The marquis listened with every appearance of calm interest, while behind his handsome face his mind worked furiously. He had been sent by the War Office to find out what this Monsieur Petit was doing in England. Instead of picking him up, they had decided to have him watched. The fact that they had found out that he had booked a seat on the York stage under the name of Mr Smith had really sparked their interest. The marquis had done valuable work before. He had protested against using an alias, saying that one fake on a stage-coach was surely enough, but the authorities had pointed out that a marquis travelling on the stage might in itself be enough to frighten off Monsieur Petit, and then they would never learn what he was up to or what he was about to get up to. But he had no intention of telling anything of this to the assembled company. Yvonne naturally thought only the best of her father. But if Monsieur Grenier showed any sign of returning to France to assist that murderous r
egime, then he must be stopped. The French were devious. Had not this upstart Napoleon tricked everyone, including his own people, by claiming that all he wanted was peace for France? Had he not just led his vast armies into the plains of Lombardy and taken over northern Italy? Certainly it seemed odd, with all Napoleon’s greater plans, that the French should wish to go to great lengths to drag back from England one bourgeois gentleman to stand trial, and yet that was how terror kept its grip on a people. Always punish the ‘traitors’ and in as public a manner as possible to keep everyone else in line.

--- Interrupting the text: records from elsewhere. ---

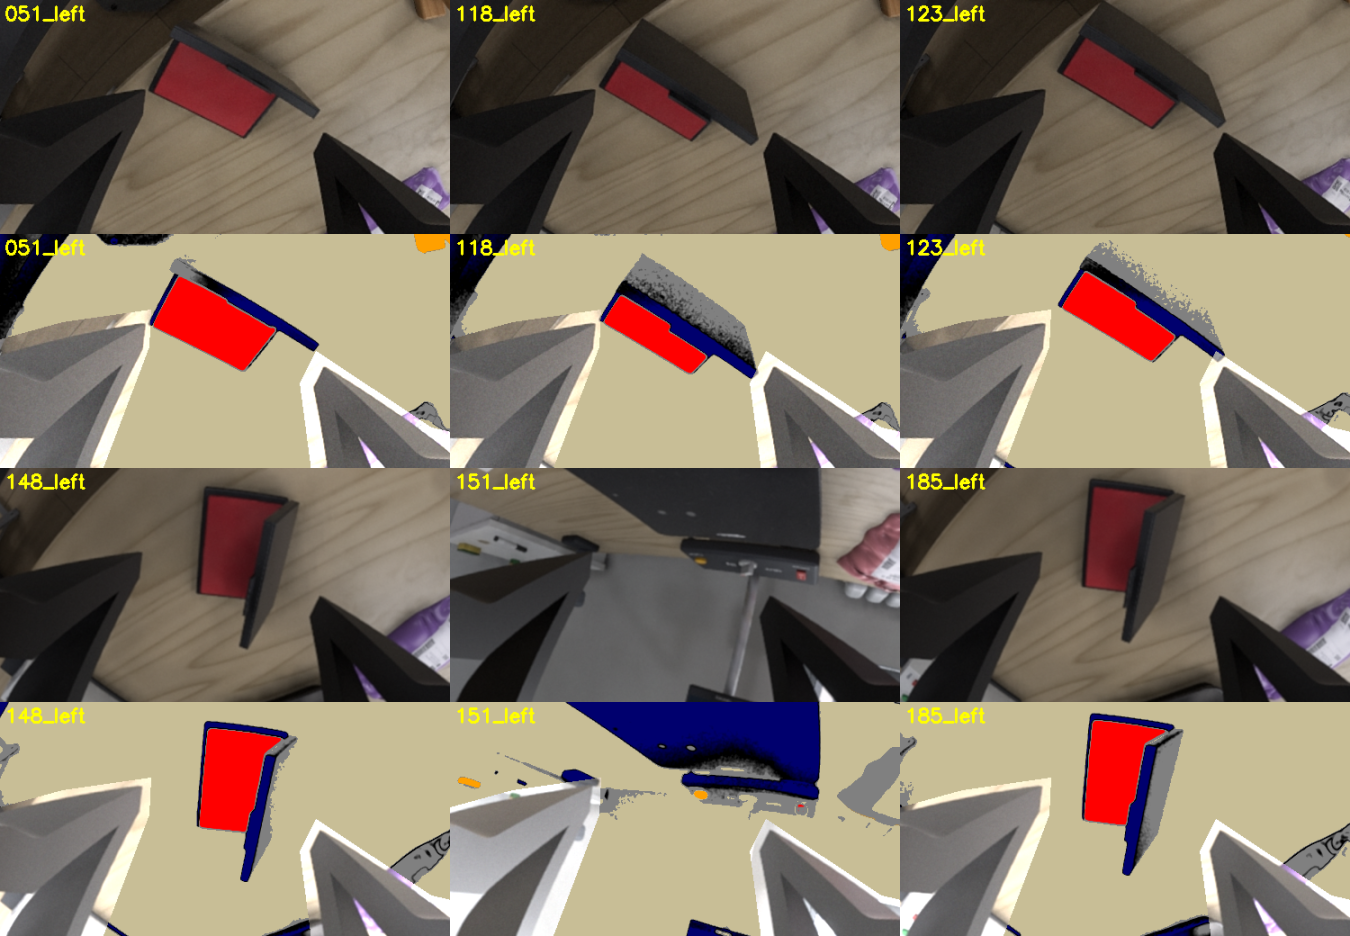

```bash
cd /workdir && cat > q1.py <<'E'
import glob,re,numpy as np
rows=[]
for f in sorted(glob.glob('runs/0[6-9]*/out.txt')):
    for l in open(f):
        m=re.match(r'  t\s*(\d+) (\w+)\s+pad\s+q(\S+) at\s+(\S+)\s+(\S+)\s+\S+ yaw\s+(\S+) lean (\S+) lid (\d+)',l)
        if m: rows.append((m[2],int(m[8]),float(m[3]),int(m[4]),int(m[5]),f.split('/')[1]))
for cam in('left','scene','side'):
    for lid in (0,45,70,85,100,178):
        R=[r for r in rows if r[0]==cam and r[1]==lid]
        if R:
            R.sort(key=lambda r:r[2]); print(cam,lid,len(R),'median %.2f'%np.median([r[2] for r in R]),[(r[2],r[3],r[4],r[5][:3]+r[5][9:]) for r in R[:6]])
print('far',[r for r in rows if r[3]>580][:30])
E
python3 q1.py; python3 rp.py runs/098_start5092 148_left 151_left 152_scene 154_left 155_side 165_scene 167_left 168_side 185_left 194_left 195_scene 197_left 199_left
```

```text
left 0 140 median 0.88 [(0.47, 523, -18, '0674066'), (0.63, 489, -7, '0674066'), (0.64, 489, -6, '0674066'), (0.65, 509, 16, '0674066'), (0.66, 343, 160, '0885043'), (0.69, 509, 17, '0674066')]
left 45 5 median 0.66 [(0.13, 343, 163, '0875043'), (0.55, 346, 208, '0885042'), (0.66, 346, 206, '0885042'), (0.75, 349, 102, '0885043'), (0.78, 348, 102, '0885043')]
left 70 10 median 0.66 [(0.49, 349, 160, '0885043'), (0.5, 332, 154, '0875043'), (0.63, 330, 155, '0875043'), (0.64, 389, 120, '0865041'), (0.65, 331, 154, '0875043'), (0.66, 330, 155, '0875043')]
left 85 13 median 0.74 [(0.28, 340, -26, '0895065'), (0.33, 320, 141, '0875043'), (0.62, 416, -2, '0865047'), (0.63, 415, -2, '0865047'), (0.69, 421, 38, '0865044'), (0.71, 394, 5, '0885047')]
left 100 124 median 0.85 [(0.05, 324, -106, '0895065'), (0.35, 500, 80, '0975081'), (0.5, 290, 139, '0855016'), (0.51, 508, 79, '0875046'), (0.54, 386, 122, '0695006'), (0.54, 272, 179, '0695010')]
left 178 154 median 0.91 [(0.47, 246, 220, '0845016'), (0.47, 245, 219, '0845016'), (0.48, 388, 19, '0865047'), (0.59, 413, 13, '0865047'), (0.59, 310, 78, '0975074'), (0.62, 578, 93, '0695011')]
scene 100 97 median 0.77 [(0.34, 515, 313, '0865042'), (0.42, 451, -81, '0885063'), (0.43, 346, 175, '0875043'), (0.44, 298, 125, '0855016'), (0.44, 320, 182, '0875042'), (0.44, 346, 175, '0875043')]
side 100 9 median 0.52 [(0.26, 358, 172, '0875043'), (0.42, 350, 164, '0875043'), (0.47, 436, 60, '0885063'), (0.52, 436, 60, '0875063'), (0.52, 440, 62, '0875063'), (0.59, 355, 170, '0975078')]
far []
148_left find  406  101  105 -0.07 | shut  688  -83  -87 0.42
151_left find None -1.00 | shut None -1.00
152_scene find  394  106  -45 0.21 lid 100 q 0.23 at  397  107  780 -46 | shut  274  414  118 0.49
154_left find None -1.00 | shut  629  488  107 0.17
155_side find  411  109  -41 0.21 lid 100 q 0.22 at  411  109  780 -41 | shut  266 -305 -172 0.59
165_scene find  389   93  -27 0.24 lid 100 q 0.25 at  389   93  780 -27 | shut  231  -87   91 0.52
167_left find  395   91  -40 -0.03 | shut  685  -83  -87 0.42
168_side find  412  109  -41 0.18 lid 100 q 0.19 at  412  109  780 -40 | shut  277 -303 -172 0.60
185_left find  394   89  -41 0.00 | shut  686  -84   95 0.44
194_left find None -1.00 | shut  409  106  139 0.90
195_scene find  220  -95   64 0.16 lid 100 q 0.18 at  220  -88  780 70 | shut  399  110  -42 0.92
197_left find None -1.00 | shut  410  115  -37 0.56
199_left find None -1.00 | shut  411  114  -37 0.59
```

He smiled and said lazily, ‘It’s as good as a play. But if you want to get rid of this Monsieur Petit and his unsavoury friend, why, it is simple.’
‘How?’ demanded Benjamin from the shadows.
‘I will tell the coachman that our friends do not wish to continue their journey and tell the innkeeper that they are not to be roused. I will buy their seats and persuade the coachman to leave an hour earlier.’
Hannah looked at him, disappointed. ‘By, my lord, all they will have to do is hire a post-chaise and catch us up on the road.’
‘My little mind did think of that.’ The marquis stifled a yawn. ‘At the next stop, it is we who will hire a fast carriage and so proceed to York.’
‘For an impoverished aristocrat, you still seem to have a great deal of money,’ commented Hannah wryly.
He smiled. ‘Nothing is too much to please a lady. Now, Miss Pym, if you and your footman would like to retire for a short time, I wish to have a word in private with Miss Grenier.’
‘But, why?’ Hannah stood protectively next to Yvonne. ‘We are all in this. It is not the thing to be alone in an inn bedchamber with a young lady, or had you forgot?’
‘I am well aware of it, ma’am, but no one need know except yourself and Benjamin. Pray indulge me.’
‘I am used to taking care of myself,’ said Yvonne quietly.
Hannah left reluctantly, followed by Benjamin. ‘Ten minutes,’ she called over her shoulder, and then closed the door behind her.